SlomoJS is an attempt to make learning JavaScript and computational thinking easier by making the execution of JS code more transparent.
Traditionally, this is accomplished by peppering code with console.log
statements and/or using a debugger. However, the former approach requires lots of extra code, and the latter approach presents novice users with a complex modal user interface.
With libraries like esprima and falafel, however, we can monitor the execution of JS to do things in-browser that only debuggers are traditionally capable of. This allows us to potentially create innovative new solutions provide significant insight to the execution of running code without the hassles associated with traditional approaches--and without the need for users to install custom software.

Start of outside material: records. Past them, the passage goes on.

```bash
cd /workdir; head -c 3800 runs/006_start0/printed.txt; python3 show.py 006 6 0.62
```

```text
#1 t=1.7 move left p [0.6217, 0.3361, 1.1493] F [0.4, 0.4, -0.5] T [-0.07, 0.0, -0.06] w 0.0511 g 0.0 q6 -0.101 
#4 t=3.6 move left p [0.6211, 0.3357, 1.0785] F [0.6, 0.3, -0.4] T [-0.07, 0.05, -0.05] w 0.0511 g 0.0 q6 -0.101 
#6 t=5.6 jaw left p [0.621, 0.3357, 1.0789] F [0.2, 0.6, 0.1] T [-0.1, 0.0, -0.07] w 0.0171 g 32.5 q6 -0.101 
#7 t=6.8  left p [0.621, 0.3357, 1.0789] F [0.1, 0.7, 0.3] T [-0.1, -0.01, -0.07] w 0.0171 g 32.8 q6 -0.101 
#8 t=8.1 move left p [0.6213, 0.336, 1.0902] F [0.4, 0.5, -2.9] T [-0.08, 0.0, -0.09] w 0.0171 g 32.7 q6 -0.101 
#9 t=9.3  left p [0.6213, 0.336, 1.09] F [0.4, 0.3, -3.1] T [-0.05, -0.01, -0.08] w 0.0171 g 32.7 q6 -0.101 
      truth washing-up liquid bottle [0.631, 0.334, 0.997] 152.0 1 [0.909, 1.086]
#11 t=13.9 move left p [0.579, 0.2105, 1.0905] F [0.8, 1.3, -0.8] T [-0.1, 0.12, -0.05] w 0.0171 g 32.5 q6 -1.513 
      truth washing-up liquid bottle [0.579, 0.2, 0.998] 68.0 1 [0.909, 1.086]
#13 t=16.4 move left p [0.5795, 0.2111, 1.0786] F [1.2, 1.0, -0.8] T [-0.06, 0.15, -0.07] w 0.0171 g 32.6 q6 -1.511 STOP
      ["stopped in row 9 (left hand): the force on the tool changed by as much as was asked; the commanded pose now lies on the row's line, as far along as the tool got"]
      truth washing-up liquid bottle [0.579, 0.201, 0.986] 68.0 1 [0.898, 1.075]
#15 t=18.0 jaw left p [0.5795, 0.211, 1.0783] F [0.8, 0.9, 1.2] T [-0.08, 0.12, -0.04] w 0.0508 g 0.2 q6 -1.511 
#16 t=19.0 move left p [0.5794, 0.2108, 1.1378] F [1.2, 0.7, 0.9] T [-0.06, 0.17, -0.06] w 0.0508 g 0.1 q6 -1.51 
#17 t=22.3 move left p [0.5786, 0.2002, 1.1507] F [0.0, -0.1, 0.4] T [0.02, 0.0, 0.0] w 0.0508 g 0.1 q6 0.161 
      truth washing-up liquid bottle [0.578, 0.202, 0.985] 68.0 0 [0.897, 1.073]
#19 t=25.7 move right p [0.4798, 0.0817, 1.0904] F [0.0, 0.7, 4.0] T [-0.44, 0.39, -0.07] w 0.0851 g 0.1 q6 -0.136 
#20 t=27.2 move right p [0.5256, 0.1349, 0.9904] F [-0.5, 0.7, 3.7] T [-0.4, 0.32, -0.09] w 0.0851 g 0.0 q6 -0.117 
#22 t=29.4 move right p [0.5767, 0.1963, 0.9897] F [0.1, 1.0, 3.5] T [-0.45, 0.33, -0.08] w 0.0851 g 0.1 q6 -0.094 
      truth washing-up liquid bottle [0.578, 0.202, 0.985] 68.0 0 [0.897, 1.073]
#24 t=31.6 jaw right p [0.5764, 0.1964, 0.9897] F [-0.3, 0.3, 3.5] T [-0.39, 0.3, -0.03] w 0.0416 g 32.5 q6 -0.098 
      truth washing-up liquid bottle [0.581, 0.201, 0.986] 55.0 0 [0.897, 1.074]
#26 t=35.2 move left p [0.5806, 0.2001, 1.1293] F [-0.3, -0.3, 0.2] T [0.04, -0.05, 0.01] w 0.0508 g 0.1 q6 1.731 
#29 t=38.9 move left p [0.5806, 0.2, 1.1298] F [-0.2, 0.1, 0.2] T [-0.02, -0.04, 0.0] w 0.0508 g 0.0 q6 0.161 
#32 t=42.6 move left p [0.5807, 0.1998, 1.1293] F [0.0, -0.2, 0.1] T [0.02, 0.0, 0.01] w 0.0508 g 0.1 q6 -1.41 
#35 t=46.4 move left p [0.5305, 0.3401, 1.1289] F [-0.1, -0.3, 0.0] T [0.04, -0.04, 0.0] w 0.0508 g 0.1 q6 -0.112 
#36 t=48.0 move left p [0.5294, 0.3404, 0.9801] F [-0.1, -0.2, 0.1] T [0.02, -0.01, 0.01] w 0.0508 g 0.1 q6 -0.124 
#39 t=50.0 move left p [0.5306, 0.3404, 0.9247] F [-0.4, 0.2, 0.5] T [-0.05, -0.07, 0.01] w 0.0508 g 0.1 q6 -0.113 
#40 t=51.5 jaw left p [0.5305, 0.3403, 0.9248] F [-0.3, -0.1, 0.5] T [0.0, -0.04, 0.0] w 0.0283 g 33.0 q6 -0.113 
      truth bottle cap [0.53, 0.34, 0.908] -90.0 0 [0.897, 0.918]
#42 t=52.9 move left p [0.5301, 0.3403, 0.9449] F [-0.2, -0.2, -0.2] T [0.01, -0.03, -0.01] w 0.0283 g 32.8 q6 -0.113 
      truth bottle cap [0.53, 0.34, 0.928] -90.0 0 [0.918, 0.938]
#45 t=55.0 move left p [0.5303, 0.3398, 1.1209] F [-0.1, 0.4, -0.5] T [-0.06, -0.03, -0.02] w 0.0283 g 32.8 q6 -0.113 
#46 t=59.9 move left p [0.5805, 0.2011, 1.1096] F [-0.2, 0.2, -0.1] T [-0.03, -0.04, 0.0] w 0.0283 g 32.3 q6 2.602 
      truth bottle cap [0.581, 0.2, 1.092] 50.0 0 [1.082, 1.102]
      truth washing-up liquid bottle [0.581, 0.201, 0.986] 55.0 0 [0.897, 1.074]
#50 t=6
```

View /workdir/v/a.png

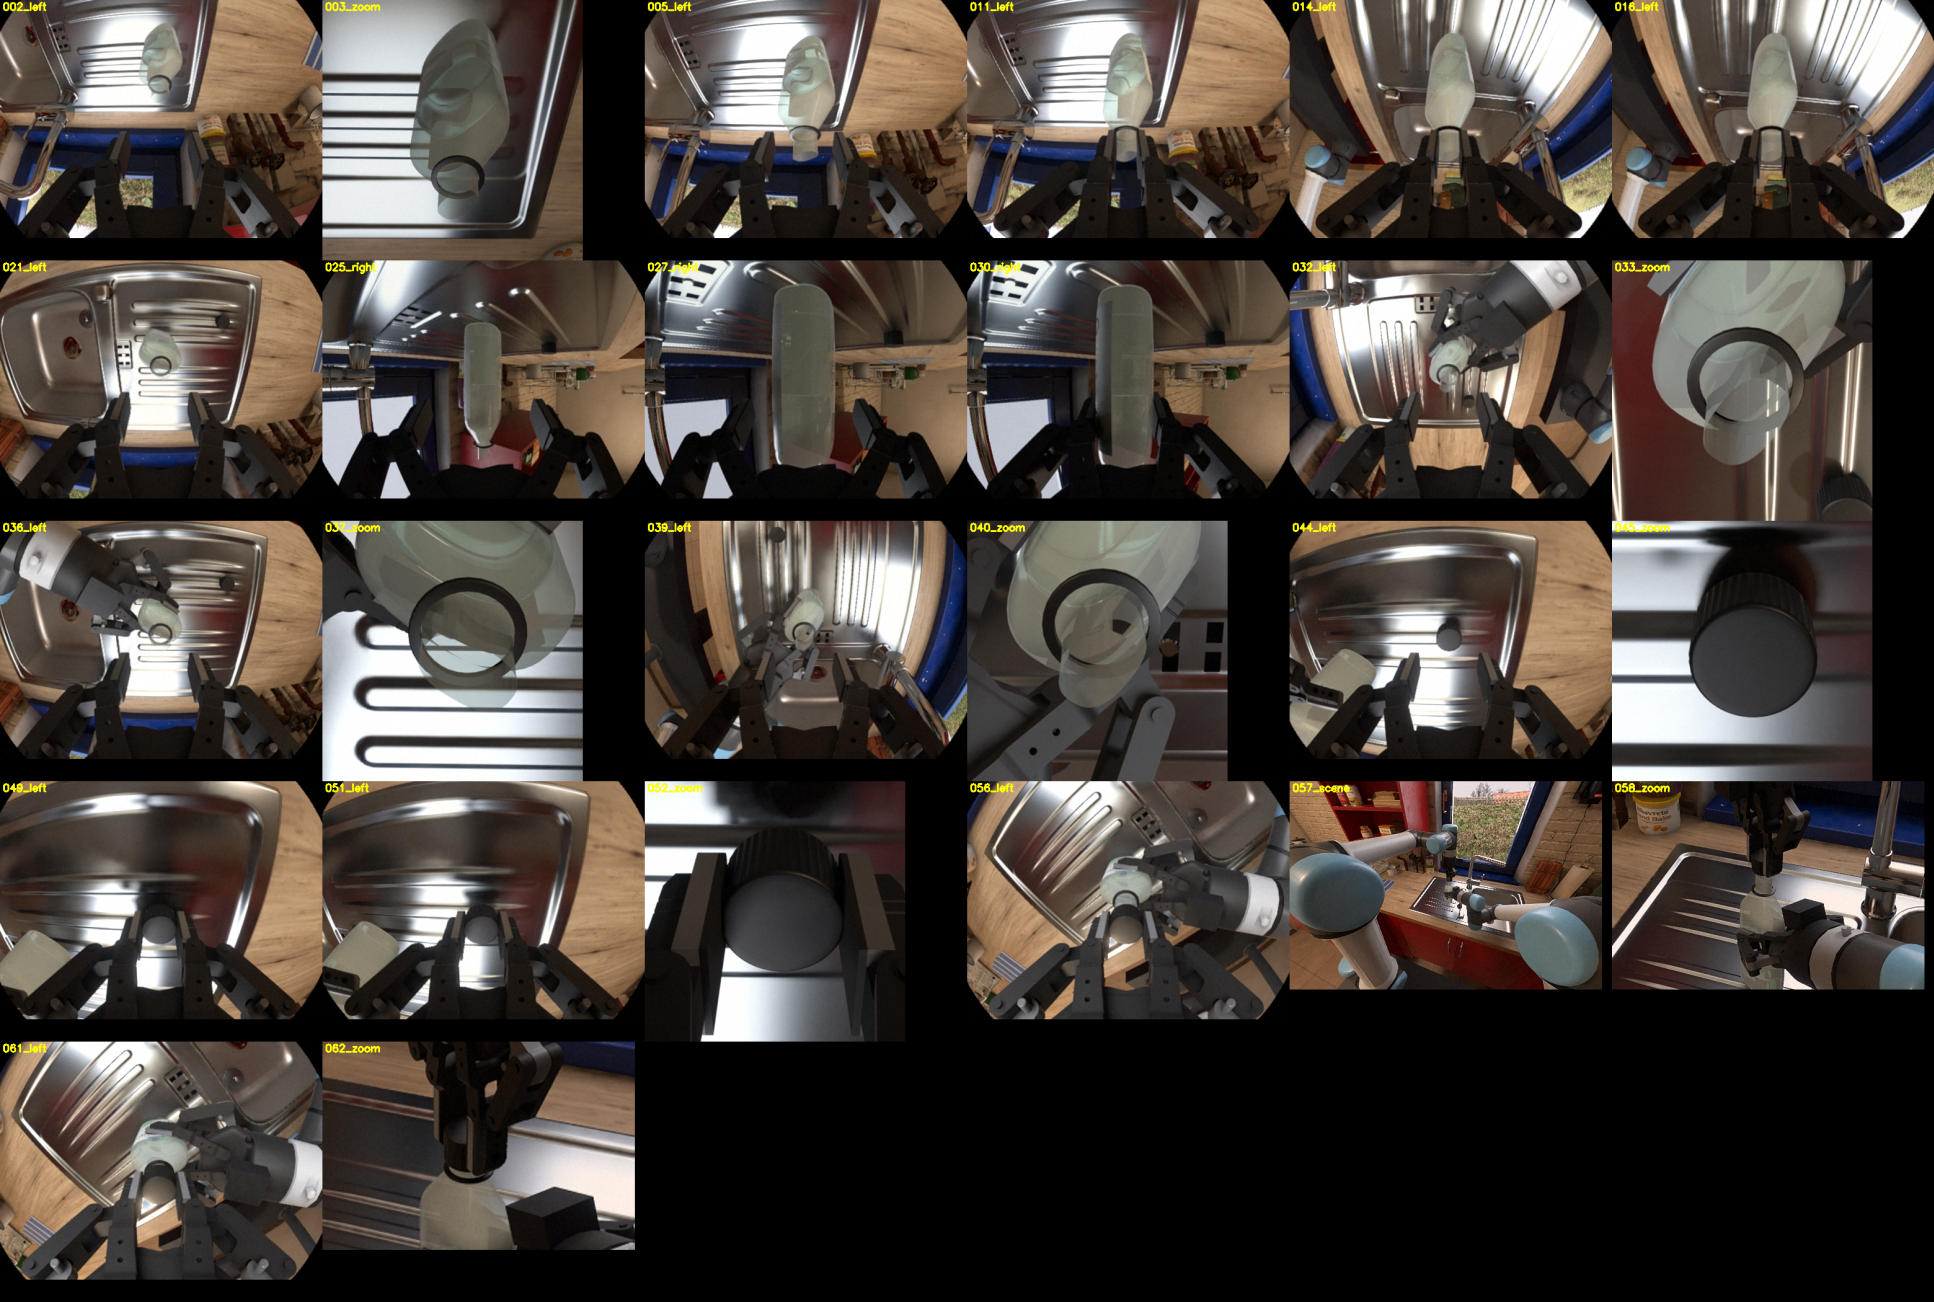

I originally wanted to use Popcorn to generate a movie of the user's code being executed, but given Edward Tufte's belief that it's usually better to have information adjacent in space rather than stacked in time--which is yet another problem with traditional debuggers--I decided to make the visualization purely spatial, rather than temporal.
Infinite loops are prevented by mangling the user's code to check running time at the beginning of each iteration of a loop, and throwing an exception if it's taking too long.
Lots of things can still be made more transparent. Getting/setting the attributes of objects, for instance.
The mangling being done by the code disables some JS semantics. All variables must be formally declared in a var
statement, for instance, and function declarations are automatically converted to var
statements with function expression initializers. Hoisting is also broken.